HIPAA & Hijacked SKYPE Passwords: Another Security Violation that Brings Viability of Online Counseling via SKYPE into Yet More Questioning

I just received an email from another listserv today, and thought of the blog post I wrote here a while back. Here’s the email I received and I’ll comment more below:

Thought I’d warn you of a thing that’s apparently going around in Skype.

HIPAAI had my Skype account hijacked, The hijacker changed my password and email address that was associated with my account so I could not get into the account again myself.

Then they placed phone calls and charged the credit card that’s on file for autobill with Skype.

It apparently started when I received a file attachment from a known business contact that looked like an image file but wouldn’t open after I downloaded it.

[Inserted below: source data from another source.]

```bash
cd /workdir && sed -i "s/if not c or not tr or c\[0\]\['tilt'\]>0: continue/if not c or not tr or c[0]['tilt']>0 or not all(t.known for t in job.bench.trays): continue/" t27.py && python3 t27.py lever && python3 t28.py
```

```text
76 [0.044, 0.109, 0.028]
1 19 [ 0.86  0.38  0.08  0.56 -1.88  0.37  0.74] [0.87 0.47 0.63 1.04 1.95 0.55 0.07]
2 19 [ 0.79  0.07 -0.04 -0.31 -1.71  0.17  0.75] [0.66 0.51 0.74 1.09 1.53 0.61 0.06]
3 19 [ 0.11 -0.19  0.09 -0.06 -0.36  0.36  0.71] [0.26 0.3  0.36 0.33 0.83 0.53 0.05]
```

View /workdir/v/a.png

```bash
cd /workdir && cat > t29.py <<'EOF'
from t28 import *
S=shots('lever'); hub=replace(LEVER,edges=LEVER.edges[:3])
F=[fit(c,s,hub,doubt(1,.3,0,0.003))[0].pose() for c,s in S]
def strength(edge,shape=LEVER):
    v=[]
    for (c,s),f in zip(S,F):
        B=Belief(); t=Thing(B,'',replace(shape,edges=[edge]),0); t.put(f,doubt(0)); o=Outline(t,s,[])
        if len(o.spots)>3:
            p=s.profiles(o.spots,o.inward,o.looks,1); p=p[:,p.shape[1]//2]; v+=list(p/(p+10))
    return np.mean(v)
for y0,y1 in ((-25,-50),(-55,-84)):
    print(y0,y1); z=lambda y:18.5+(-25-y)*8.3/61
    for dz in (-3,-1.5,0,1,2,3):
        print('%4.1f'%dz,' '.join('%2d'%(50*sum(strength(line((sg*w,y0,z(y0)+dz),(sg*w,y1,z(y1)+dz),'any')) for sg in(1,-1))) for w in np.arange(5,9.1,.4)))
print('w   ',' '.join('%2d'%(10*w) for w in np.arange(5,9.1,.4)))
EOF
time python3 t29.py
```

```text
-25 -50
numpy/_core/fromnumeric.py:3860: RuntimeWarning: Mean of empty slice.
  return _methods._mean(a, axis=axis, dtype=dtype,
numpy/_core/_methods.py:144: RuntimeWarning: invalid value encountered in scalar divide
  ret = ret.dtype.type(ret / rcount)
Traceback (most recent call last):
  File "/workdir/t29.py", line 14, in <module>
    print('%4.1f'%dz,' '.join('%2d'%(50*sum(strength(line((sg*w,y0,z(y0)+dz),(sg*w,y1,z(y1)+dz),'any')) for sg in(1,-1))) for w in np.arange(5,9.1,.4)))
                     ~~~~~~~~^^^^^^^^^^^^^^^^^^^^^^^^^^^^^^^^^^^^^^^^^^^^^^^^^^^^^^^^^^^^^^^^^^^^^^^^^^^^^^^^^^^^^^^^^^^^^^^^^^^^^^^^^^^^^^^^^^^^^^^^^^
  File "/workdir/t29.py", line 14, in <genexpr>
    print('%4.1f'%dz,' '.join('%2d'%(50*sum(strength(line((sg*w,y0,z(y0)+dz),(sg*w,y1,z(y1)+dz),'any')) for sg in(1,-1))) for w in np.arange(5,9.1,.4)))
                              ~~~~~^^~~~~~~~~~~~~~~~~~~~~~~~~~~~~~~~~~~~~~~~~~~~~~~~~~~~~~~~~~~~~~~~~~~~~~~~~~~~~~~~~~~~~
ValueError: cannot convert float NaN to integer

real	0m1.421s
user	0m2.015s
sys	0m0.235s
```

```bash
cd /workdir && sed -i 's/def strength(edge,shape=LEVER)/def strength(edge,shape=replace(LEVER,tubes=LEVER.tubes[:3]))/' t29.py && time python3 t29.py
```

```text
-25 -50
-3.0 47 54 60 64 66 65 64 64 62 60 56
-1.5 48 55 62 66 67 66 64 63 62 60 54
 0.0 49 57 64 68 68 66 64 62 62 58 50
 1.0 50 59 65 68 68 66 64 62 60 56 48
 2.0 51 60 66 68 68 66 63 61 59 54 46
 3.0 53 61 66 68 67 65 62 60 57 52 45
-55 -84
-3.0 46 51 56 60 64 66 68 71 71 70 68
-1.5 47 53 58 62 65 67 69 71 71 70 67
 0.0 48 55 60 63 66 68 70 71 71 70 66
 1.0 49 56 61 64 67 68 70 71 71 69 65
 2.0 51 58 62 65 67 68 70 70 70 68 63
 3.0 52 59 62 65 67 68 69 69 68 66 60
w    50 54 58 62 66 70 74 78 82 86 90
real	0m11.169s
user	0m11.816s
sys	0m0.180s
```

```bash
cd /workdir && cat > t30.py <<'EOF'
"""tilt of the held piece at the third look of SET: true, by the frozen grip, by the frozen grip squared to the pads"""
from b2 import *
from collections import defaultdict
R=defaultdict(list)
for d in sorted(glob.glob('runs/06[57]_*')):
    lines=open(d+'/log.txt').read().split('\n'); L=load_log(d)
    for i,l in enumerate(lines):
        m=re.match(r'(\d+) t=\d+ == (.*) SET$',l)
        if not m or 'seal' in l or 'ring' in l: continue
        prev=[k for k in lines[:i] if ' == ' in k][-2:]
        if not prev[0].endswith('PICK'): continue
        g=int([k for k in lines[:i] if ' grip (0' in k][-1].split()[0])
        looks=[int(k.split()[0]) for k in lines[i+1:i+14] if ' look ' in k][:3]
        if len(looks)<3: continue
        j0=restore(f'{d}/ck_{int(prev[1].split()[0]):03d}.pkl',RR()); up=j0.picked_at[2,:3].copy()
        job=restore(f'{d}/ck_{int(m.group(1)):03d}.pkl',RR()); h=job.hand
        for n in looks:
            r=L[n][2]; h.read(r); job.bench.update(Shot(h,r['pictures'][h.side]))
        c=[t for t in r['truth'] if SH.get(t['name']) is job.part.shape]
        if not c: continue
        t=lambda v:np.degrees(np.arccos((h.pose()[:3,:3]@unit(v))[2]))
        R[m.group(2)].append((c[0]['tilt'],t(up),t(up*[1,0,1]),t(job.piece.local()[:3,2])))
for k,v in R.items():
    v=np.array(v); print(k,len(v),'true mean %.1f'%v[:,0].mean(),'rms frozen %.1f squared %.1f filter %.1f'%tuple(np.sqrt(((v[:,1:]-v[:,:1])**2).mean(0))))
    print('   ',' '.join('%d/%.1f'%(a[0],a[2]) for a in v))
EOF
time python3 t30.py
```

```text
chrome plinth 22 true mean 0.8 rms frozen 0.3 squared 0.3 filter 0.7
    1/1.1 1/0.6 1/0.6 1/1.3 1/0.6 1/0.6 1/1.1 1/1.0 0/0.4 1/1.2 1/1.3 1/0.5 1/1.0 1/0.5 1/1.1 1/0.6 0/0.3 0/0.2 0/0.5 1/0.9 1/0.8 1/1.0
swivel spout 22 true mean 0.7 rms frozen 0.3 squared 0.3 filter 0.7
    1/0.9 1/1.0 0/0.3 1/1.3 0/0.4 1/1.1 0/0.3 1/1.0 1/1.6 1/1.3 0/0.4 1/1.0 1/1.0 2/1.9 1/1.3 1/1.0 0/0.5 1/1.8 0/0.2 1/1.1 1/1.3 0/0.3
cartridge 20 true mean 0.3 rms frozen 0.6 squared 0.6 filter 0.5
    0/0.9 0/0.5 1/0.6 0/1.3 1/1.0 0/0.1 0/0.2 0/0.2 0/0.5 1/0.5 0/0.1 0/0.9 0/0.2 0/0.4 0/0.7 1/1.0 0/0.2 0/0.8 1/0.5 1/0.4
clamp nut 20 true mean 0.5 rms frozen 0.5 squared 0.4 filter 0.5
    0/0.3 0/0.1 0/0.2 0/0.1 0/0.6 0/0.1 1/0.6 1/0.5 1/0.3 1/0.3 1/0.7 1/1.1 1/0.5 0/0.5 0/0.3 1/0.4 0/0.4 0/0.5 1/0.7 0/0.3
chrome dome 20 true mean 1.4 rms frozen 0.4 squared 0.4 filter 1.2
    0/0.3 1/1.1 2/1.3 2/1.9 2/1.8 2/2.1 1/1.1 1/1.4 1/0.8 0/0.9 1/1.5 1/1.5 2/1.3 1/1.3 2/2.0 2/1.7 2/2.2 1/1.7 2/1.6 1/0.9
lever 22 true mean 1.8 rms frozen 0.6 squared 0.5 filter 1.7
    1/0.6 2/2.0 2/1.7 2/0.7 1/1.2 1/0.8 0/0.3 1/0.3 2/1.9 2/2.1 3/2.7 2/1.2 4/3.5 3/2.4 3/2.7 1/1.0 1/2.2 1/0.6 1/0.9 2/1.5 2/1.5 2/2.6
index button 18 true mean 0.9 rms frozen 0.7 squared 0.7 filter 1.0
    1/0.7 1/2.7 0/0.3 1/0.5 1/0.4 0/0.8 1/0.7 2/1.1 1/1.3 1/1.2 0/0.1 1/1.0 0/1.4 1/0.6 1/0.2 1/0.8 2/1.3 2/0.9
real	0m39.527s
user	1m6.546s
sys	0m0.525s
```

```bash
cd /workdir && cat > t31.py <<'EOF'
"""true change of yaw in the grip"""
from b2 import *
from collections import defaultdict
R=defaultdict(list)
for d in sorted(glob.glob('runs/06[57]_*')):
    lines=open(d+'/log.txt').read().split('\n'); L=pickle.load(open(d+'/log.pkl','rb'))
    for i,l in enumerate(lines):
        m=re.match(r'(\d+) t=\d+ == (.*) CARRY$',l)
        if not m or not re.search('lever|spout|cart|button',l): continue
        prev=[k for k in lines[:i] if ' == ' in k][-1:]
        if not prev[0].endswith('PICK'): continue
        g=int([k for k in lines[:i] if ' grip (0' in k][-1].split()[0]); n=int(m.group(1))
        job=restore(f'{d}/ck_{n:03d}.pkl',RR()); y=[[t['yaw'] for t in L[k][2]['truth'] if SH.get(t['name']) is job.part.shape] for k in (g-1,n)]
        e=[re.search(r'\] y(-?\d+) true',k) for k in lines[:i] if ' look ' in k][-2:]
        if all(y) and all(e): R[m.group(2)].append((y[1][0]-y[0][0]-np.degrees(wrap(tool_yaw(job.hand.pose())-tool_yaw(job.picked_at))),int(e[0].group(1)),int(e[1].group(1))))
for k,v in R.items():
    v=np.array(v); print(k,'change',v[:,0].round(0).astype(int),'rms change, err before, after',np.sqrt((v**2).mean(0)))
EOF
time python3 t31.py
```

Skype customer service helped me out with it, but it’s a pain. Be careful with attachments – even if they come from trusted sources! If you don’t know what is being sent, confirm via text message before downloading anything!

I had the same thing happen to me with Chat rooms, where I would be in the room and receive messages from someone else who was posing as ME, teasing ME about SECURITY while I was talking to my world-wide programming staff.  That made me shy away from even thinking about using chat rooms with patients.

Now the report above is being circulated out of the blue from one of my other listservs.

I know SKYPE is supposedly encrypted way above HIPAA requirements, , but one does have to stop and wonder how those passwords were obtained. Was someone using an unencrupted wireless connection when they tried to acces their SKYPE account at some point?  Were they in a cafe and not thinking that someone esle might have set up a phishing operation across that cafe house wall?

What lesson does this event hold for us as practitioners? Should we include a statement in our consent forms that stipulates that clients/patients should not use wireless networks when entering their SKYPE address if they every want to use SKYPE for mental health treatment? How responsible are they vs. us if they “forget” and their confidentiality is violated?  Are we at fault even if we asked them to sign a consent form addressing this issue?